The power of great brands lies in how they make consumers feel.  Brand delivery should make your consumers feel like they are actually important to you, it should ignite their desire for your brand and give them that “ah ha” moment of a truly great on-brand experience.  But this requires making it possible for employees to develop a feel for what the brand stands for and how to deliver it – consistently. 

Clearly this takes more than a single induction video or a “star of the month club”. Companies need to help their employees understand how the brand’s promise and values translate into behaviours that are in keeping with the brand’s promise.

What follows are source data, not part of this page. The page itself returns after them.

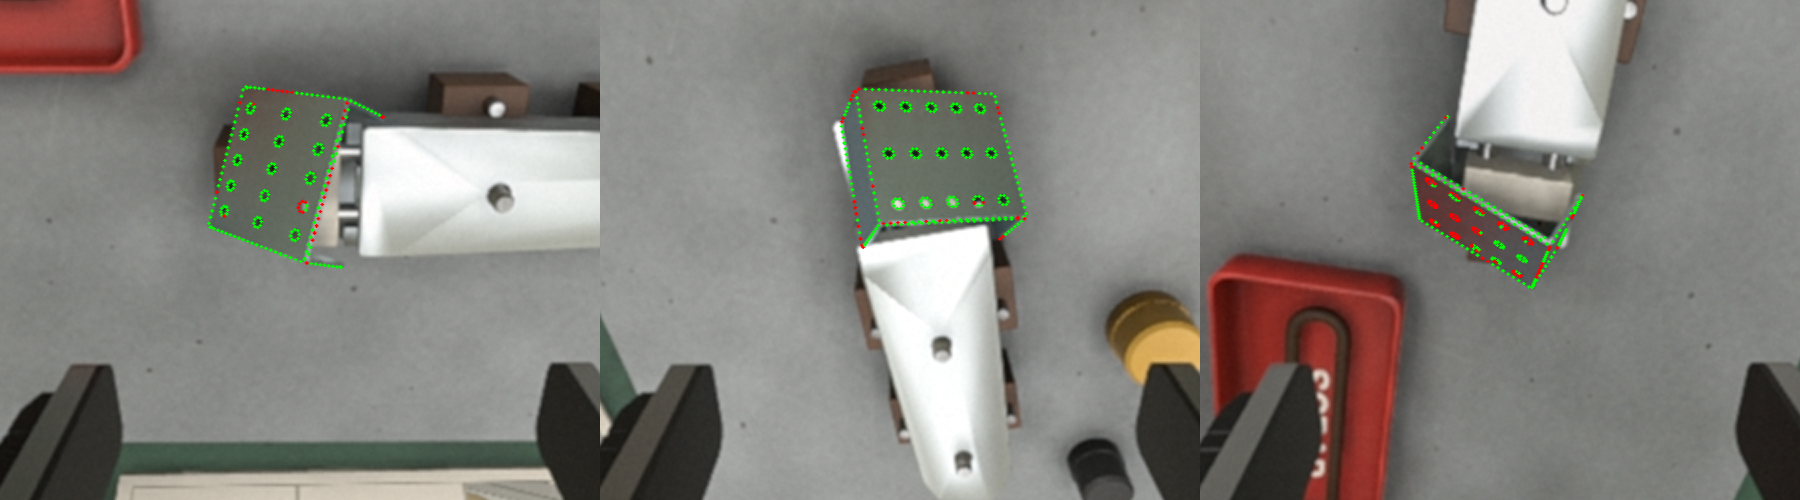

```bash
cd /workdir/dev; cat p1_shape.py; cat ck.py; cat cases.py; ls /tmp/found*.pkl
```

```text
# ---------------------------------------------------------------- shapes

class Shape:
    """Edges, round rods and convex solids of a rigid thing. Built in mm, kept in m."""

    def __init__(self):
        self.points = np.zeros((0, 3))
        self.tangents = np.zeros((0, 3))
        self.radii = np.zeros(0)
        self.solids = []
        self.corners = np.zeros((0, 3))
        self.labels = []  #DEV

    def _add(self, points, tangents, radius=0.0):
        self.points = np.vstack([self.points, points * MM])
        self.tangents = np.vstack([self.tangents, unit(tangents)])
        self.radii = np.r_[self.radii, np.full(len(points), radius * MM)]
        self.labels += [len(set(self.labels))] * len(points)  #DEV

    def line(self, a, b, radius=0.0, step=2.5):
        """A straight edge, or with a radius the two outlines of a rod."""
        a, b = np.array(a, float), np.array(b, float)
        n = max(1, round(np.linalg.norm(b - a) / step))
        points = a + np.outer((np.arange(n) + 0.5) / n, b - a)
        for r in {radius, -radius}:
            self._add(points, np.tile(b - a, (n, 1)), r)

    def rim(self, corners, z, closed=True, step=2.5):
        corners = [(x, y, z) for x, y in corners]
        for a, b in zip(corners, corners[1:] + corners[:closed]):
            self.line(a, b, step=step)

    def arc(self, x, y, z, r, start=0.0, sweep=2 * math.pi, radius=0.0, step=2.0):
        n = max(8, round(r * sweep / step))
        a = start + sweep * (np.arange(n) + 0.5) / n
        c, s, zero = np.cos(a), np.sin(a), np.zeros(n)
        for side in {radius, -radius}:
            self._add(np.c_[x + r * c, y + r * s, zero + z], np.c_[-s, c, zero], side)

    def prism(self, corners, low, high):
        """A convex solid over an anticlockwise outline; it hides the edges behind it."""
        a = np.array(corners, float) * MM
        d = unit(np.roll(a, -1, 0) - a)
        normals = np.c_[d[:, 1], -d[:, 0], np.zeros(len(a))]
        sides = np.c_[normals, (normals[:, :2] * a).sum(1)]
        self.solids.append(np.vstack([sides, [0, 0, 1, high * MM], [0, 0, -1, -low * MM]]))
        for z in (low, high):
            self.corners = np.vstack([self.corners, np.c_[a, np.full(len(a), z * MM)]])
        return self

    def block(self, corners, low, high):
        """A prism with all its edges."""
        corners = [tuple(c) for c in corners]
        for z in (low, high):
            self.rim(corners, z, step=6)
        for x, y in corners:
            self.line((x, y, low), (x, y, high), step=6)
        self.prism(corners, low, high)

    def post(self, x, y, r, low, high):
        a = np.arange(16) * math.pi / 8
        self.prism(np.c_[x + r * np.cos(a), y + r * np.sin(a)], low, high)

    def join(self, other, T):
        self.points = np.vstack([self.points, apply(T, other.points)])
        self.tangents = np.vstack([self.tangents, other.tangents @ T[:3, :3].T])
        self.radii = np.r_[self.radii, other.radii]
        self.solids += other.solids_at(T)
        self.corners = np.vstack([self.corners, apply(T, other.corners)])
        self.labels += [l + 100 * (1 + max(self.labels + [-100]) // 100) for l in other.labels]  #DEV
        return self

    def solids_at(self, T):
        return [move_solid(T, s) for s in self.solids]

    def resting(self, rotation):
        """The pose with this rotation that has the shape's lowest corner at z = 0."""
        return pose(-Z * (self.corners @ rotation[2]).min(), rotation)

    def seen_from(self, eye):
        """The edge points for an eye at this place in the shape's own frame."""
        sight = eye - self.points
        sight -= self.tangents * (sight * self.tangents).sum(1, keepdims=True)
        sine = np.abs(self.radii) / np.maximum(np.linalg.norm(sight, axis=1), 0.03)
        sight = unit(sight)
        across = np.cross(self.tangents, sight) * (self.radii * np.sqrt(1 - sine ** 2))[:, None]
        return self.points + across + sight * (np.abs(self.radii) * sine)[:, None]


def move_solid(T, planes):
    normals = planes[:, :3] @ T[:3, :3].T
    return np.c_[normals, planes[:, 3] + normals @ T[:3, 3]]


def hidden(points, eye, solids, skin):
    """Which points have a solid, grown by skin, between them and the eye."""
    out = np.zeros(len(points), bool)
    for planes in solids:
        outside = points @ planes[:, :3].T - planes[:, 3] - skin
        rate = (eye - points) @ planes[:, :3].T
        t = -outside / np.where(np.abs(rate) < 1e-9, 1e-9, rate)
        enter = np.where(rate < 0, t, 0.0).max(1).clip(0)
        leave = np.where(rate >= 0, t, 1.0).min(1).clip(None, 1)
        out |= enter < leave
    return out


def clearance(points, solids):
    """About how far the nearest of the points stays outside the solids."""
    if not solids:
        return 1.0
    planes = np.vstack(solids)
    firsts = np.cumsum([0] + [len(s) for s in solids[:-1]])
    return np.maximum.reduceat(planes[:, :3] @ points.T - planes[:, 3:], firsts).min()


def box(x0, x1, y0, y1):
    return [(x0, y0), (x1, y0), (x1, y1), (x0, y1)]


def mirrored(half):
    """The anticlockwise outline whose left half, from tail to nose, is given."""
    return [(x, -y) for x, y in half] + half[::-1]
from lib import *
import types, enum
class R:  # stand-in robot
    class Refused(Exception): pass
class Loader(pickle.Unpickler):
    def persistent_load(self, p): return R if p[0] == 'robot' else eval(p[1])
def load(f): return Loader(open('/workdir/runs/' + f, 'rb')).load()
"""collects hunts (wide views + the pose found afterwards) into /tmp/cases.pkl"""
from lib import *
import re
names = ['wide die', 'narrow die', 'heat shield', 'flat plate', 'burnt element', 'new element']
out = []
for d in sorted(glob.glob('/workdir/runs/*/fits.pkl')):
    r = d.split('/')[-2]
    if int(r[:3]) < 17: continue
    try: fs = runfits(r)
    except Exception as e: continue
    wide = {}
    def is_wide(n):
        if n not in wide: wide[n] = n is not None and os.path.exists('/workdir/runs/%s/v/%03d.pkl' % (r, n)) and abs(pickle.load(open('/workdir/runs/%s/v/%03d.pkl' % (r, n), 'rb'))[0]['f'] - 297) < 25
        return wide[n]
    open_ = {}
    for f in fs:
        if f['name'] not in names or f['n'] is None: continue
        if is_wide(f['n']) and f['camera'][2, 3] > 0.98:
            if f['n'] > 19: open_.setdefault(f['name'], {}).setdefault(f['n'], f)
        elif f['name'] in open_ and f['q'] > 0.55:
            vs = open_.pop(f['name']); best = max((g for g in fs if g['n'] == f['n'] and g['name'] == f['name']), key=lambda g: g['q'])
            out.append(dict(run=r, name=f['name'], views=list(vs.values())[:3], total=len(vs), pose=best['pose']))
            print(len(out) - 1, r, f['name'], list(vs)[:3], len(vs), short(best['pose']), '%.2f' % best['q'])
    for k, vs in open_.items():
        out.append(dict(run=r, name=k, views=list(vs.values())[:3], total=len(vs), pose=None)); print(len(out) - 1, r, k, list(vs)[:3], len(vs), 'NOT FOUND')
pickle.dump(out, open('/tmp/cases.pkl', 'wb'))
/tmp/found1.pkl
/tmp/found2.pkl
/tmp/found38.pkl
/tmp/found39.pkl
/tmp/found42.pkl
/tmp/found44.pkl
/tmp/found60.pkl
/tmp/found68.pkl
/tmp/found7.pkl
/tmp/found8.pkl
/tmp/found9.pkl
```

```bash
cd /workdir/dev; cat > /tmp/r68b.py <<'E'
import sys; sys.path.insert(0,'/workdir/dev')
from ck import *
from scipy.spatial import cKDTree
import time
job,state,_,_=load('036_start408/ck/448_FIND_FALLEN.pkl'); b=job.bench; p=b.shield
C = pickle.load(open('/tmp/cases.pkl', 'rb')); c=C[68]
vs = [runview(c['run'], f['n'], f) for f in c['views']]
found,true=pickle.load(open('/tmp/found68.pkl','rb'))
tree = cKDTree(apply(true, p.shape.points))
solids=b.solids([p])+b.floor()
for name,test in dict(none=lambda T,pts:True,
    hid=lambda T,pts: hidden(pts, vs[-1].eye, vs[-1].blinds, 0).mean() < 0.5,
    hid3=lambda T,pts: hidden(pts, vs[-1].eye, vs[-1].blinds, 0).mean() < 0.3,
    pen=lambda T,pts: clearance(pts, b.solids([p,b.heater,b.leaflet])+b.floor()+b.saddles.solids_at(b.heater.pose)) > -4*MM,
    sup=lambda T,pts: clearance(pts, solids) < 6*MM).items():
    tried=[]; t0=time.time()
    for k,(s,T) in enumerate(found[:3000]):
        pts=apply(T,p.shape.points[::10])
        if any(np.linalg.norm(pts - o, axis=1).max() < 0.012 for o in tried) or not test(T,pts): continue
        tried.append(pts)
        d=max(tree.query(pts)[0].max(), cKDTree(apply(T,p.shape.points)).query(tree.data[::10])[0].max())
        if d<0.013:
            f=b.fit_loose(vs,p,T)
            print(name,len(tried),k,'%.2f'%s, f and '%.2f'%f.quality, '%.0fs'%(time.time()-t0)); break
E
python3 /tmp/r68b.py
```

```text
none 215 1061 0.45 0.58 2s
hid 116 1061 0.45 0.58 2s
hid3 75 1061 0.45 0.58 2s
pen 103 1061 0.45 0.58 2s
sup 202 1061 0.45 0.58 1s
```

Think and their cheeky, irreverent, jeans and t-shirt clad crew. 

Once employees embrace what is required, they need to be inspired to make a commitment to acting in ways that build the brand, consistently.  Sustainability can only be achieved through appropriate, ongoing internal campaigns.  This doesn’t necessarily require additional budget, but rather a redirect of money that is already being spent.  In fact, in most cases, less actually means more.  All too often “living the brand” just means trying to find louder ways to say the same thing.  Employees rarely talk of being understimulated.  It’s sometimes just as important to simply remove negative experiences as it is to add new positive ones.

A big pipe dream?  I don’t think so!  Experts from Harvard Business School have gathered evidence that directly links profit and growth not only to customer loyalty and satisfaction, but also to employee loyalty and satisfaction.  The research shows that more consumers defect through the indifference of staff than because of the quality of the product.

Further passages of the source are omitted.